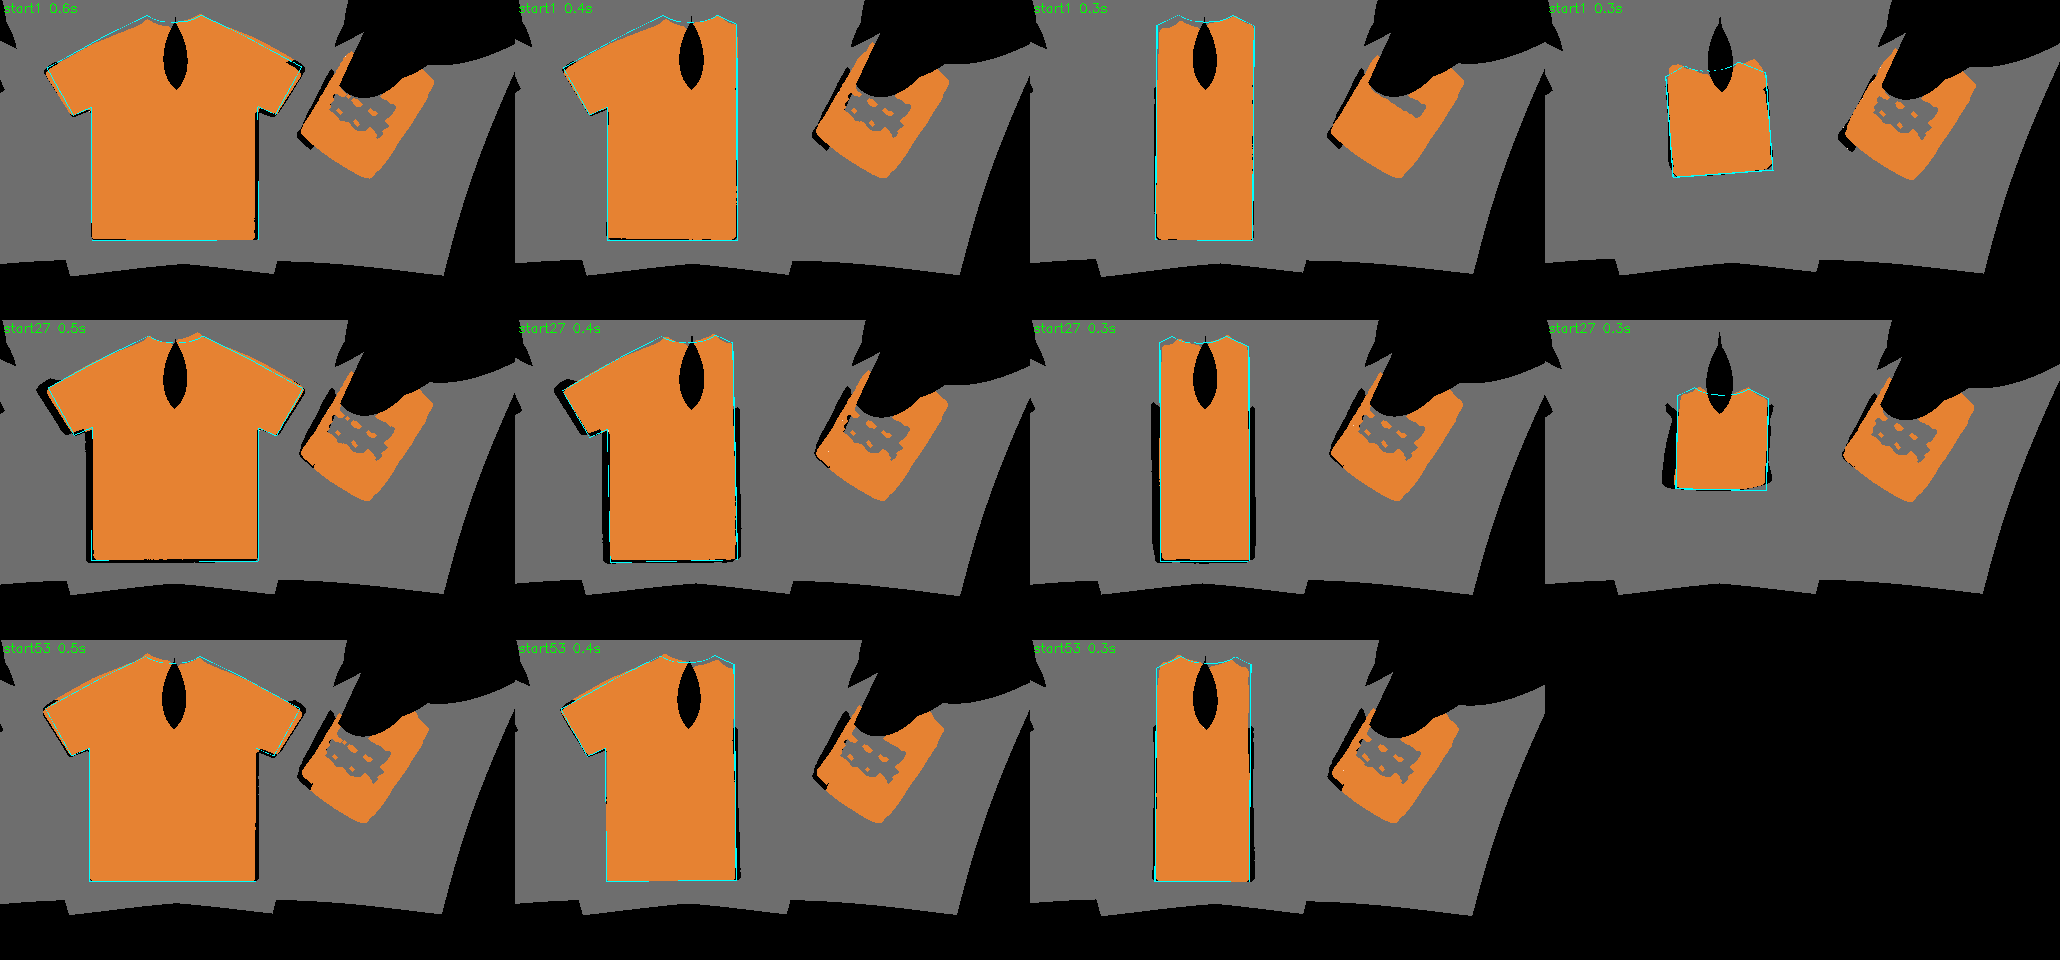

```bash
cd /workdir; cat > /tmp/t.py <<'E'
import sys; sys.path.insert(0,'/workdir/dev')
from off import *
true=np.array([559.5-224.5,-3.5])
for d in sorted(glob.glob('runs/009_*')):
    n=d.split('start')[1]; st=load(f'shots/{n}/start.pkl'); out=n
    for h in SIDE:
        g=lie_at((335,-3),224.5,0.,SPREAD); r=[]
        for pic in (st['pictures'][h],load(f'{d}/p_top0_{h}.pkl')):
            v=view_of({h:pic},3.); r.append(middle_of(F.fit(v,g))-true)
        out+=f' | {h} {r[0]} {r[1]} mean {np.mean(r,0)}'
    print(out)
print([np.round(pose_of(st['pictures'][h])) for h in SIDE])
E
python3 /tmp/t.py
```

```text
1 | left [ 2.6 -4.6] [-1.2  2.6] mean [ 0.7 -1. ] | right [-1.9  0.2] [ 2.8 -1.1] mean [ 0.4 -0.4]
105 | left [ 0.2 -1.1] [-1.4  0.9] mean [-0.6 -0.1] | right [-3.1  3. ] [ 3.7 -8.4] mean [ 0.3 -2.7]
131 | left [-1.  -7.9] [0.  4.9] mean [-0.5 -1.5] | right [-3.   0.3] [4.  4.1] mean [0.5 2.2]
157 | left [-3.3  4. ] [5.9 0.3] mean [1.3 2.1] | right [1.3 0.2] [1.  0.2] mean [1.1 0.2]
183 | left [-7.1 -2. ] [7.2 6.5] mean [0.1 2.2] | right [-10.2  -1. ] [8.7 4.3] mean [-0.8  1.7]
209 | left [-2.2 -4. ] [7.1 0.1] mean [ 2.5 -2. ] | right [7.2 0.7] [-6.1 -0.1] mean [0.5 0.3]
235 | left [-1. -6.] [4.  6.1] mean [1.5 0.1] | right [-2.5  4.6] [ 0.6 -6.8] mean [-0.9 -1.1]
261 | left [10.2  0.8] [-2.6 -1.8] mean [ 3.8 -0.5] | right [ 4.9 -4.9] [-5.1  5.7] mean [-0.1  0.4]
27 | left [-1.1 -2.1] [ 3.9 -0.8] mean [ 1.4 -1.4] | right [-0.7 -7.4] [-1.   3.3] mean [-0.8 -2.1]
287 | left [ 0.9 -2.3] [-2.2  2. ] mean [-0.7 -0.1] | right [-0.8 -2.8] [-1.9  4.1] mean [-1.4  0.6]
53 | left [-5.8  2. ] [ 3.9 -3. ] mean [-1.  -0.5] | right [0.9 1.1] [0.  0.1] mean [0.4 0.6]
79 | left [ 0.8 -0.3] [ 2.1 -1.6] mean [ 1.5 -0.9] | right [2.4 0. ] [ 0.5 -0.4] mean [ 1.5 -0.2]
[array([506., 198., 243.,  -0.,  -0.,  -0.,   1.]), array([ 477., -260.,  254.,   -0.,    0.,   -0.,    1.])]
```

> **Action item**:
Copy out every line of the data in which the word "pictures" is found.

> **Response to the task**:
        for pic in (st['pictures'][h],load(f'{d}/p_top0_{h}.pkl')):
print([np.round(pose_of(st['pictures'][h])) for h in SIDE])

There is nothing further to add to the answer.